A child with Emetophobia may feel lost and overly anxious. Parents may also be uncertain about how best to help their child. They want their child to be able to live a healthy, happy life.
For an 11-year-old boy with Emetophobia and anxiety, the intense fear developed after an incident in which he saw another child become violently ill.
As he grew older, his acquired phobia prevented him from engaging in a number of activities with his peers. For instance, he refused to play sports or stay at summer camp because of the possibility that he might see someone vomit. The boy even started to avoid others at lunch time because he was so worried his classmates might become sick while he was sitting with them.
This fear of social situations and crowds is commonly found in emetophobics who dread the idea that someone might vomit in their presence. In adults and in children, the social consequences of Emetophobia can be serious.
The child in the study was intelligent, but he was often distracted in school by the worry that someone might vomit in class. Like many emetophobics, the child feared the word “vomit” and other terms associated with it.
Before the study, the boy was given medication for depression and anxiety, but it did not seem to help in his particular case. Exposure therapy and cognitive-behavioral therapy were prescribed. The former involved making the child less anxious in situations related to vomit; the latter focused on changing the way he thought so he would no longer be overcome by recurrent worries about vomit.
During treatment, the boy was visibly upset when exposed to situations which made him uncomfortable and anxious. There were times when he cried or tried to stop the sessions, but his parents did not allow him to quit. The longer the child had to be in the fearful situation, the more his anxiety decreased. This is how exposure therapy works: by systematically de-sensitizing the phobic to his or her fear. The therapist teaches the anxious person that the source of fear does not need to interfere with life. People with anxiety disorders often blow their worries out of proportion, as the child did with his fear of vomit.

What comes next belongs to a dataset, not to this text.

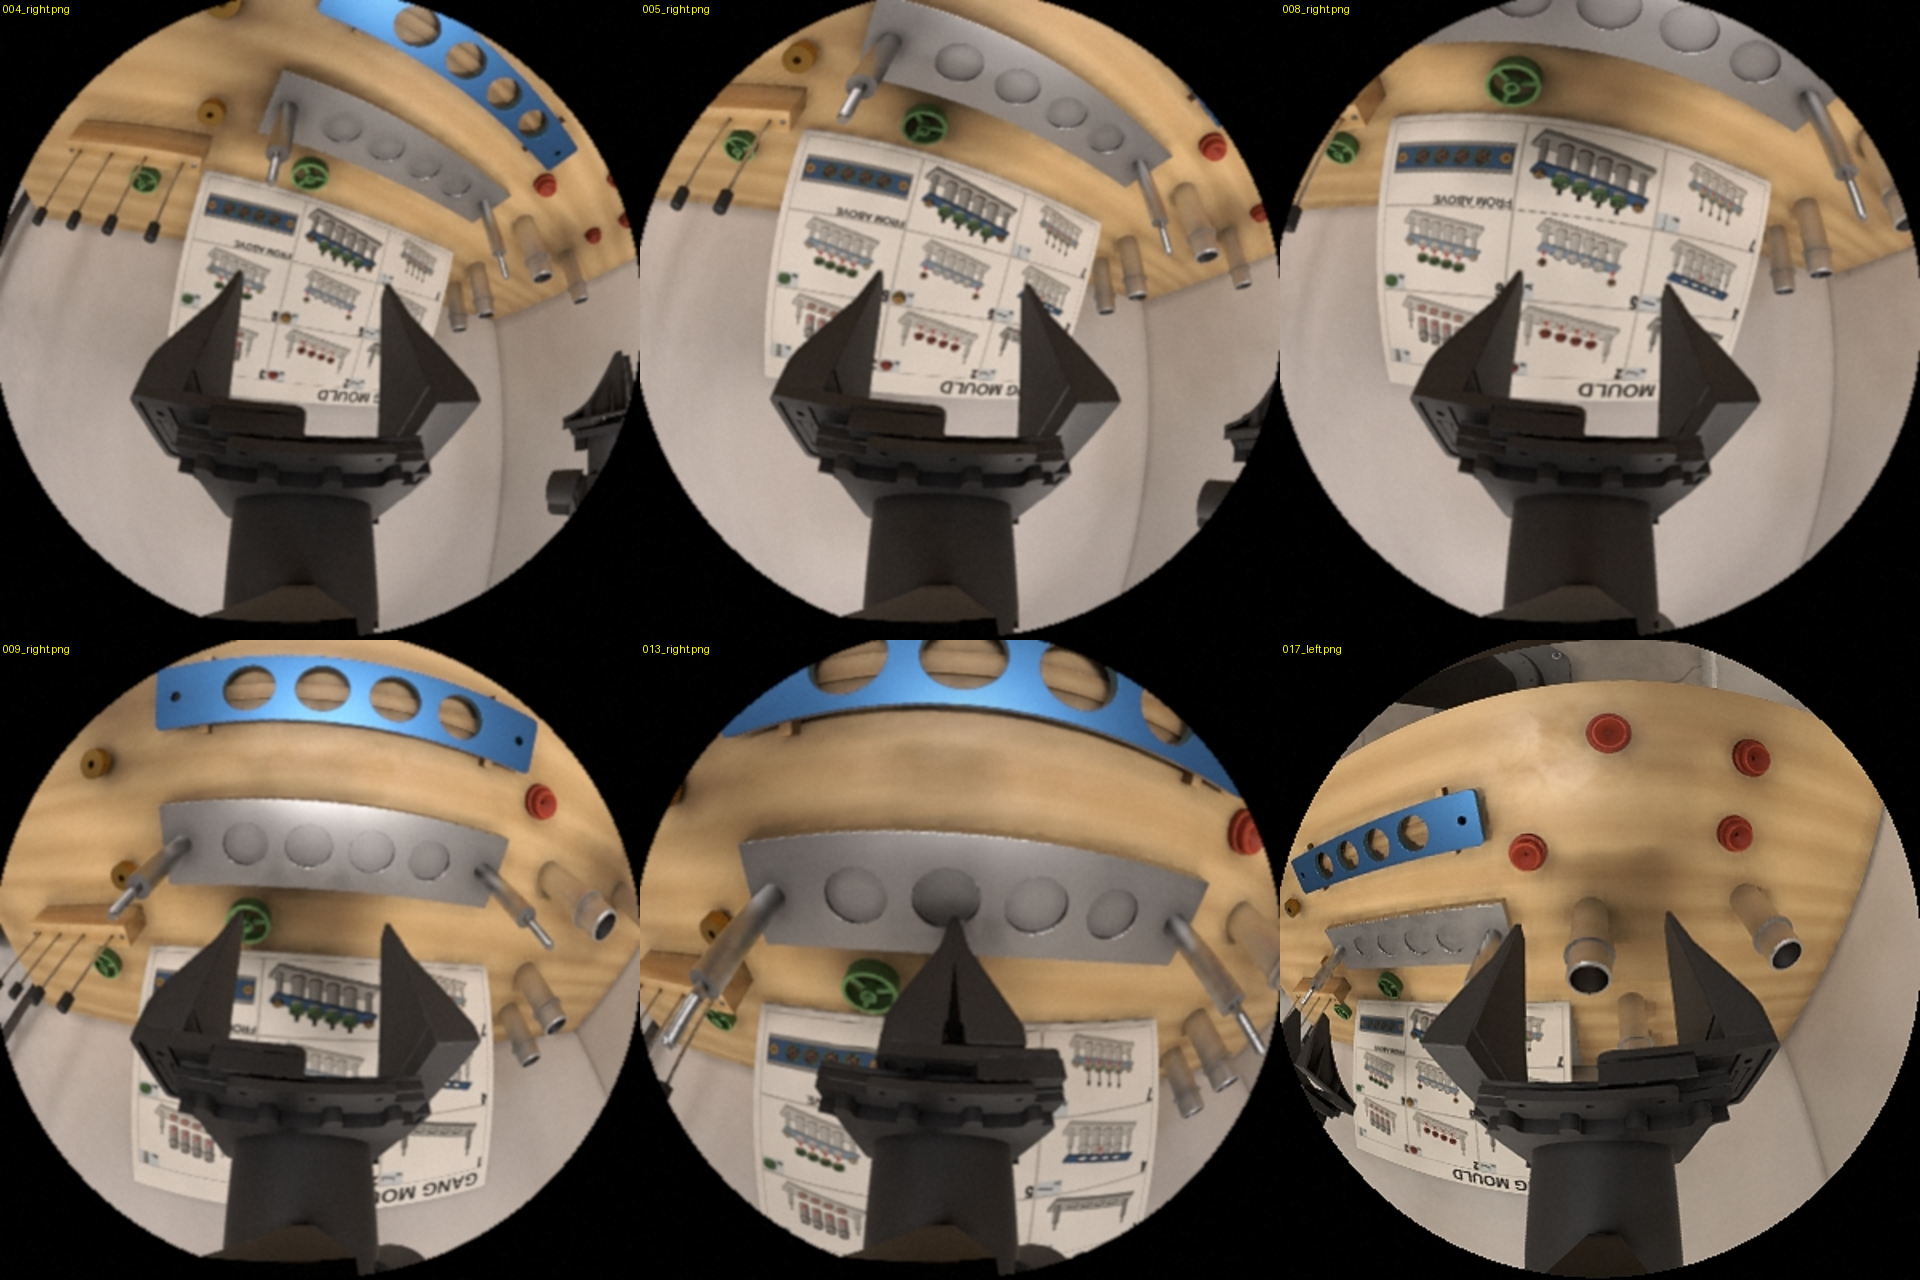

To treat harmful, irrational thought processes which lead to chronic worry, the therapists used cognitive restructuring. Cognitive restructuring allowed the child in the study to replace his former negative thoughts with more rational ones. Before, he would immediately assume the worst in a situation (i.e., that someone was going to vomit) with little to no evidence. After treatment, he understood that his way of thinking was causing him to experience unwarranted fear and stress.
Six months after being treated, the child was still showing marked improvement and was no longer taking medication for Emetophobia.
Helping Your Own Child with Emetophobia
Parents of a young emetophobic should look in to treatment options. Exposure therapy and cognitive-behavioral techniques (like restructuring) may be the key to improving your child’s condition.